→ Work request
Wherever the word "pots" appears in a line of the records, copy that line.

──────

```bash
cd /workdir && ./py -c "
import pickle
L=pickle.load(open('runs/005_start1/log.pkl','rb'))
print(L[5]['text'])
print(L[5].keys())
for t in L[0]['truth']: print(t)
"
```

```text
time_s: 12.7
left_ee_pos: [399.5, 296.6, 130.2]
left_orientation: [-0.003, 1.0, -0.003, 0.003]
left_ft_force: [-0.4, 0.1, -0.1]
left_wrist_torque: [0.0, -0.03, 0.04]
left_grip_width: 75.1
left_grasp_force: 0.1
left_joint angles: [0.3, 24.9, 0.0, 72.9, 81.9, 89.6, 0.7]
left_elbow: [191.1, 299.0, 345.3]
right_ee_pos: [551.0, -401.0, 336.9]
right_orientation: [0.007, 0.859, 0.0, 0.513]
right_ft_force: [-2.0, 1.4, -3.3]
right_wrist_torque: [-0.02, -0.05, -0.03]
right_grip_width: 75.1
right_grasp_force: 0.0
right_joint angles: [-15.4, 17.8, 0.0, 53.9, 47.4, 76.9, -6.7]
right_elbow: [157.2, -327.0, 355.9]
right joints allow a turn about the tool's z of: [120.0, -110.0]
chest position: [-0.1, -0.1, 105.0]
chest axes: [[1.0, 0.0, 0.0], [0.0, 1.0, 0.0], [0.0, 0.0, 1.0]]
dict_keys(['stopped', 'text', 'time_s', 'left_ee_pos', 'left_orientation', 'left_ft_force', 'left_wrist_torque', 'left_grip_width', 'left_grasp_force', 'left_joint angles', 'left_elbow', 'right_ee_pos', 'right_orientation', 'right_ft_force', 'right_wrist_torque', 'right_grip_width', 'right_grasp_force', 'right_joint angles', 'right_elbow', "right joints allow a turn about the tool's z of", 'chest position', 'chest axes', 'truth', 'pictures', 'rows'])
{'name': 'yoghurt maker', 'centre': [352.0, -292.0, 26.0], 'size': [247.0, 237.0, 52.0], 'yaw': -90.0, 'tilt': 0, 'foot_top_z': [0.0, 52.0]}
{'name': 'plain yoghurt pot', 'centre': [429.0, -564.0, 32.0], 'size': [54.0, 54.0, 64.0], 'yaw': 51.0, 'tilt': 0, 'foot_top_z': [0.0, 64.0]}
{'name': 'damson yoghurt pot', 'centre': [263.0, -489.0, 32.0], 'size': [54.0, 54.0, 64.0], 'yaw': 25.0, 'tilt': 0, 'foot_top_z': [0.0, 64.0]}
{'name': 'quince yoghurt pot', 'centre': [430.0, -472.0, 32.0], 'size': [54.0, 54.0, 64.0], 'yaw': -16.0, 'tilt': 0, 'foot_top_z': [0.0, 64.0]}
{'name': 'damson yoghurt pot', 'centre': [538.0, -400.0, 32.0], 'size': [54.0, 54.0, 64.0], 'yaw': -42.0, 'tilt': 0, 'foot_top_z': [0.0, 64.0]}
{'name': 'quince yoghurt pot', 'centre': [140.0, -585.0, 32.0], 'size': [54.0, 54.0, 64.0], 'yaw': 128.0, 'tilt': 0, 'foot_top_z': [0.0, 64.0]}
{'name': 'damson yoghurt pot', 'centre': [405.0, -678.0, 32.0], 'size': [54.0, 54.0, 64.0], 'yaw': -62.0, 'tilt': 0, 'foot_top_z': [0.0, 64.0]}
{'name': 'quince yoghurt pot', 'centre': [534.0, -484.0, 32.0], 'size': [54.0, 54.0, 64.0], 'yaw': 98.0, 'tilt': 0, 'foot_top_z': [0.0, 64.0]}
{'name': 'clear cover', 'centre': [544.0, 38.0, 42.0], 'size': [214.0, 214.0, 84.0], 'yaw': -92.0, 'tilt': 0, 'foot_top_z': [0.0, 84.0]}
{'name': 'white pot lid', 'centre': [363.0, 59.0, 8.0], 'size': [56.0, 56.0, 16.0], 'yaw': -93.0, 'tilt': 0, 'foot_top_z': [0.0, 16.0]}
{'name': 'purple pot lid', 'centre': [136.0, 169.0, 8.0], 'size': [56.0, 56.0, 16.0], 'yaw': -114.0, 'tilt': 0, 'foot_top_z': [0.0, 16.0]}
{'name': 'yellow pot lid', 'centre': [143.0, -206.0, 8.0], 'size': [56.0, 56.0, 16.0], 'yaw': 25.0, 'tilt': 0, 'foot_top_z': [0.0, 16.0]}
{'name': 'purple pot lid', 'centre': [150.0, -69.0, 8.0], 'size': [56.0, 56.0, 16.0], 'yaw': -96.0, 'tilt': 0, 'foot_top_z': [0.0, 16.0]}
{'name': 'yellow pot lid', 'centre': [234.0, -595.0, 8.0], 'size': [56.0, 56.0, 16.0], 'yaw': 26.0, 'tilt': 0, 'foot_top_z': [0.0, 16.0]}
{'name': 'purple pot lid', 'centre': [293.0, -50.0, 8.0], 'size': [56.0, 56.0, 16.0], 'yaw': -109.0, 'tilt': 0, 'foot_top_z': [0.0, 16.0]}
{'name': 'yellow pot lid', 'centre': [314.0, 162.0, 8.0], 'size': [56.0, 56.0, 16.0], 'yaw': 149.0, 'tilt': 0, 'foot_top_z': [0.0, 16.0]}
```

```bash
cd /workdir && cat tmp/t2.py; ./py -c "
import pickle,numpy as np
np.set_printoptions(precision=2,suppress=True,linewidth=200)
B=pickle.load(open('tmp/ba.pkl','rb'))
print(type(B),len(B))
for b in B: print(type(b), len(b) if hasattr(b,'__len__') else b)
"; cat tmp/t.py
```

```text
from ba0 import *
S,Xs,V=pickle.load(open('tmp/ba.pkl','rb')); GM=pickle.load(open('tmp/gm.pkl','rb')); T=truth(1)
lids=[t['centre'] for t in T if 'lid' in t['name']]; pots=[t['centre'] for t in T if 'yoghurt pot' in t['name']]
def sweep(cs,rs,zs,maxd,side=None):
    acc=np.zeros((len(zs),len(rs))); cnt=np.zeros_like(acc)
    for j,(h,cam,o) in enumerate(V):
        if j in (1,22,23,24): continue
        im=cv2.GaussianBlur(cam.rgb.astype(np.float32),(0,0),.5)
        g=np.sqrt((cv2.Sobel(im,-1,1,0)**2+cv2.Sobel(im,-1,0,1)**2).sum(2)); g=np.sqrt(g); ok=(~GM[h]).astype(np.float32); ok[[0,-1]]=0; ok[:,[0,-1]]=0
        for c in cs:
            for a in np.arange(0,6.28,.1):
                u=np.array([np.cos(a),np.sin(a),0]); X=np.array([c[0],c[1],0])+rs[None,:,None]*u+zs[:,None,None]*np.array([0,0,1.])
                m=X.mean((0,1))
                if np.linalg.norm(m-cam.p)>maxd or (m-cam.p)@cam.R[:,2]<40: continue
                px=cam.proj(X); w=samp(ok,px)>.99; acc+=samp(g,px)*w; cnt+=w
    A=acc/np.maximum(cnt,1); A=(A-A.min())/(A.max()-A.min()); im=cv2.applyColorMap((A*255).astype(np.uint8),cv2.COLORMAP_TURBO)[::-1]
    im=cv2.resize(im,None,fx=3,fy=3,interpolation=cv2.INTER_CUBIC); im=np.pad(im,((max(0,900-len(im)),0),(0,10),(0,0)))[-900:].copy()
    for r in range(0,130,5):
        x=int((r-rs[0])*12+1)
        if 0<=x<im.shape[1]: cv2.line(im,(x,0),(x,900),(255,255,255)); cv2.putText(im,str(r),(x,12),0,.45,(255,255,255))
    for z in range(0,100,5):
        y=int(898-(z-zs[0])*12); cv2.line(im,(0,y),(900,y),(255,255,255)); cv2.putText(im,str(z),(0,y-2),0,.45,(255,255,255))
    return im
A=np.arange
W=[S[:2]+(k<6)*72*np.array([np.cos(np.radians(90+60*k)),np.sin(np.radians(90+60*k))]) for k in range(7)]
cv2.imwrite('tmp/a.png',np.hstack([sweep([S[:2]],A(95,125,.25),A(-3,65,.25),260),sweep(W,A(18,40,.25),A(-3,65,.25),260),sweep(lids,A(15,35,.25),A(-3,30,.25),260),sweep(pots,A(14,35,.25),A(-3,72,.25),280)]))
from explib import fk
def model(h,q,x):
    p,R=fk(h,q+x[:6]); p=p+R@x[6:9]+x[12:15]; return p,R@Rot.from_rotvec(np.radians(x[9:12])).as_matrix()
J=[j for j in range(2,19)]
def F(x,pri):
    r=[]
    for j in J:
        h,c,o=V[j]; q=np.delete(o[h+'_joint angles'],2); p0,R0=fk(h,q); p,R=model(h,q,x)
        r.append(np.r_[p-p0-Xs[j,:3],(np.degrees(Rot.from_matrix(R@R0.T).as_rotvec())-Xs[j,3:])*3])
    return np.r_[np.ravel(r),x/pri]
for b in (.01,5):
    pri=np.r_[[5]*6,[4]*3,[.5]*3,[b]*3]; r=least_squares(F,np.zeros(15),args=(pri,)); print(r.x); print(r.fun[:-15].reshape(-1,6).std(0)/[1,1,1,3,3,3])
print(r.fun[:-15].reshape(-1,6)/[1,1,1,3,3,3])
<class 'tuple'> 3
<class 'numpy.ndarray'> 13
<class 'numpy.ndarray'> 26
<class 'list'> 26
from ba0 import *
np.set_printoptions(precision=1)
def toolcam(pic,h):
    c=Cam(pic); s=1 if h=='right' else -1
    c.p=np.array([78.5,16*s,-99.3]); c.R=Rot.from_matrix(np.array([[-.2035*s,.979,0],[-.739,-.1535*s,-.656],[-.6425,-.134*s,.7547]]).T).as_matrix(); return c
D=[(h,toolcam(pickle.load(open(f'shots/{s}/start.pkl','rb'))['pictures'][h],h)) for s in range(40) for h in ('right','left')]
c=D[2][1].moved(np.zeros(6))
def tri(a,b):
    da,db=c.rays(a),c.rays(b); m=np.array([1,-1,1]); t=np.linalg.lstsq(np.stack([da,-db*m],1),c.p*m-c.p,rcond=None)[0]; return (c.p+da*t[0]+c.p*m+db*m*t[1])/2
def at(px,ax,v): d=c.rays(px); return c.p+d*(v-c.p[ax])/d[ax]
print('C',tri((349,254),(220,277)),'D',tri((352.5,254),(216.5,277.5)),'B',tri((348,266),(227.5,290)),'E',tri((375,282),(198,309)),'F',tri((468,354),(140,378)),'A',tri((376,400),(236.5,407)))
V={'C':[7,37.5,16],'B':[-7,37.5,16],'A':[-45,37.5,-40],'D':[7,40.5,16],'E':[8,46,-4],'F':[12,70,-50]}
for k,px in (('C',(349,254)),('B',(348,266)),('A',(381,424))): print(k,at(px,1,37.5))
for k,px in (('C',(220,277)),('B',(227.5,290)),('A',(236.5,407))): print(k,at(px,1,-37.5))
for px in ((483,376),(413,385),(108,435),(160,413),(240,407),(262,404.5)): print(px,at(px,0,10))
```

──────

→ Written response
lids=[t['centre'] for t in T if 'lid' in t['name']]; pots=[t['centre'] for t in T if 'yoghurt pot' in t['name']]
cv2.imwrite('tmp/a.png',np.hstack([sweep([S[:2]],A(95,125,.25),A(-3,65,.25),260),sweep(W,A(18,40,.25),A(-3,65,.25),260),sweep(lids,A(15,35,.25),A(-3,30,.25),260),sweep(pots,A(14,35,.25),A(-3,72,.25),280)]))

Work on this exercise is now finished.